North Dakota

North Dakota delivers a magnificent bounty to America’s dinner tables and agriculture is definitely a major theme here. If your meals include canola oil, flaxseed, lentils, sunflower seeds, wheat, or oats, they probably came from North Dakota’s rich farmland. Yet, there is so much more to the Peace Garden State.

Even though North Dakota is way up north in the United States, a marker in Rugby marks the Geographic Center of the North American Continent.    
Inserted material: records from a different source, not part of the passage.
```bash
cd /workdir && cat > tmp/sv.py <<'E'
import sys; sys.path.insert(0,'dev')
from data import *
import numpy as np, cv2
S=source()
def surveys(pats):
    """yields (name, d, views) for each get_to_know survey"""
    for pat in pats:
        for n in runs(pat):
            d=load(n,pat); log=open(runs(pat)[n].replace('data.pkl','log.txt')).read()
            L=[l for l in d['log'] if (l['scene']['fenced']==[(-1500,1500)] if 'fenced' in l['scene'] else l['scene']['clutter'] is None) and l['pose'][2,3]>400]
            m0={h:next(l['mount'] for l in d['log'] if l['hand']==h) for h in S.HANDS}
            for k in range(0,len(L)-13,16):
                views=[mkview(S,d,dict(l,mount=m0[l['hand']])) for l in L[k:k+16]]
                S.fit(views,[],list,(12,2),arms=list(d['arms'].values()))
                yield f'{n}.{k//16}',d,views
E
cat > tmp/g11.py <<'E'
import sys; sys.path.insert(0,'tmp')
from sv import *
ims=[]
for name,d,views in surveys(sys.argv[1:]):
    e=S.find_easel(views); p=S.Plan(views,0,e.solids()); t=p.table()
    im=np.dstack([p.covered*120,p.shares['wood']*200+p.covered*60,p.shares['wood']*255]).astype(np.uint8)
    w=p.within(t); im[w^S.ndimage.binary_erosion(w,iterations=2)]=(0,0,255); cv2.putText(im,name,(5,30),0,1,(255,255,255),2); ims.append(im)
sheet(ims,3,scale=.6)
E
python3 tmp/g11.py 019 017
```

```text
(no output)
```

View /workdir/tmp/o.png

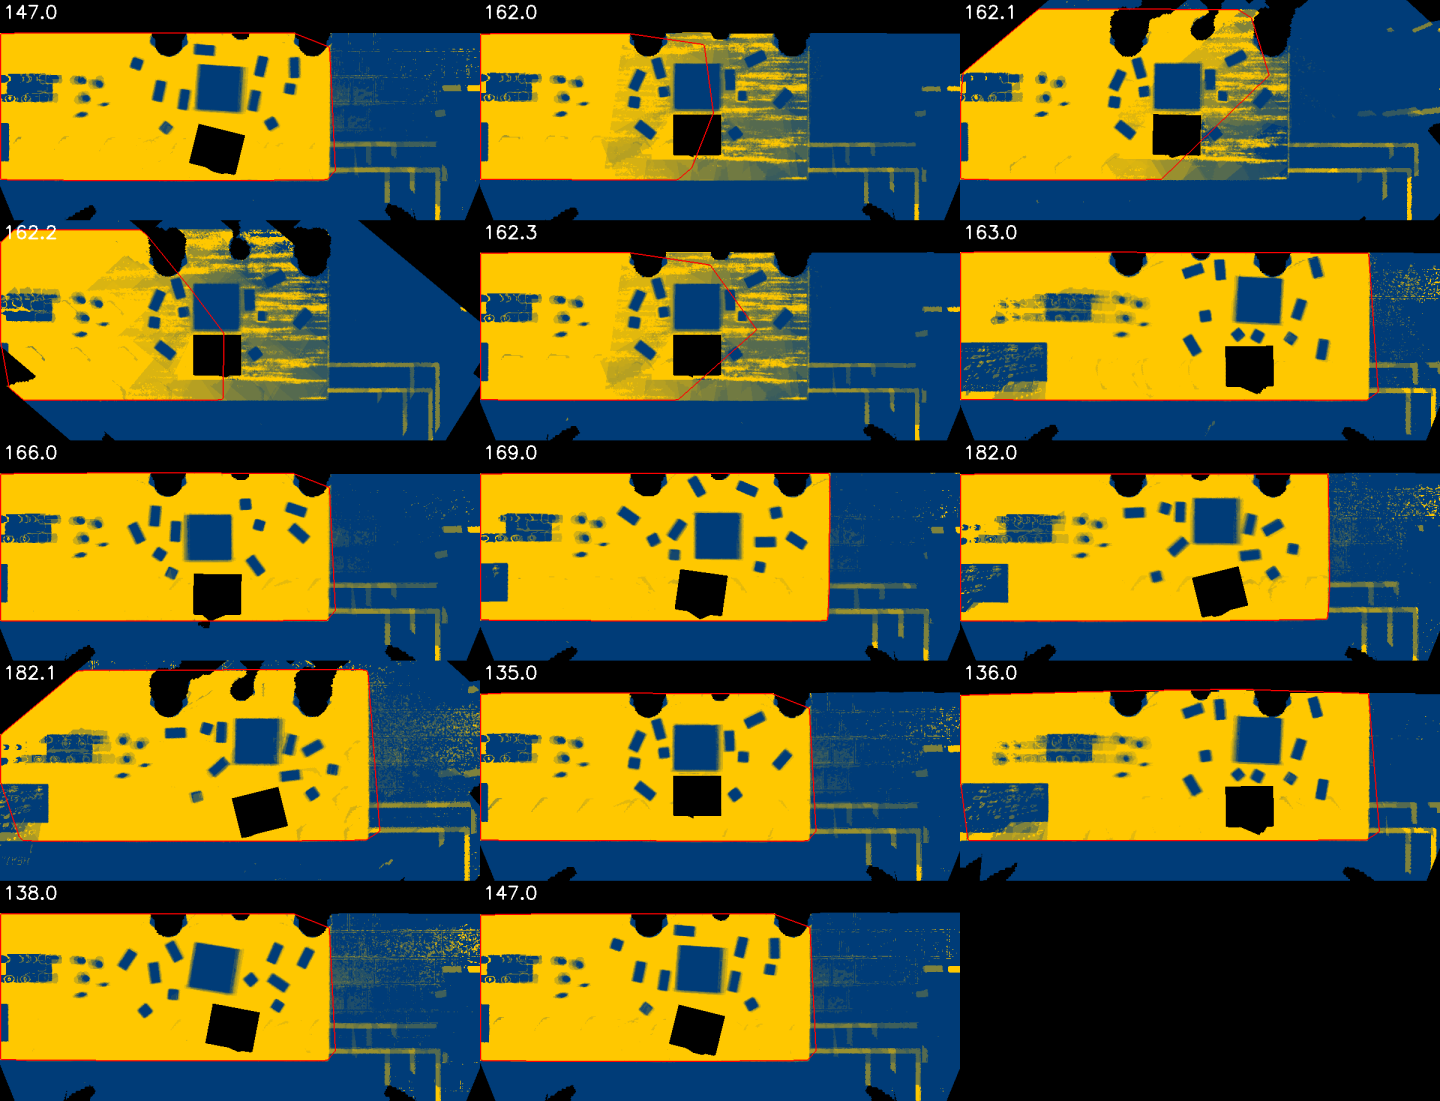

The North Dakota Badlands in the southwestern part of the state appear to have dropped off the moon. The International Peace Garden straddles the border with Canada. From the end of the Ice Age, North Dakota was home to Native Americans who lived in sophisticated villages, some with more than 130 homes. They first met European explorers in 1738 who came south from the Hudson Bay Company. Lewis and Clark passed through the tallgrass prairie looking for a river route to the Pacific Ocean.

As you travel, you’ll delight in the mosaic of ethnic traditions on display, that include Scandinavians, making their fabulous baked goodies, mostly living in the east and north-central areas, German Mennonites, Hutterites, Catholics, Russian Germans, Ukrainians, and Poles, who brought their foodways to the south central area of North Dakota. English, Scots, and Irish came down from Canada to the northern part of the state, and Icelandic immigrants made their homes in the northeast corner.

The western part of the state is the territory of ranchers and cattle. The rugged, gloriously unspoiled vast silent spaces of the North Dakota Badlands and Theodore Roosevelt National Park are not to be missed. You’ll be traveling through billion-year-old landscapes thrashed by volcanoes, ice, and rushing water, which created hoodoos, stone monoliths and banded buttes with an array of beautiful colors punctuating their terrain.

Enjoy the variety of this unique American state.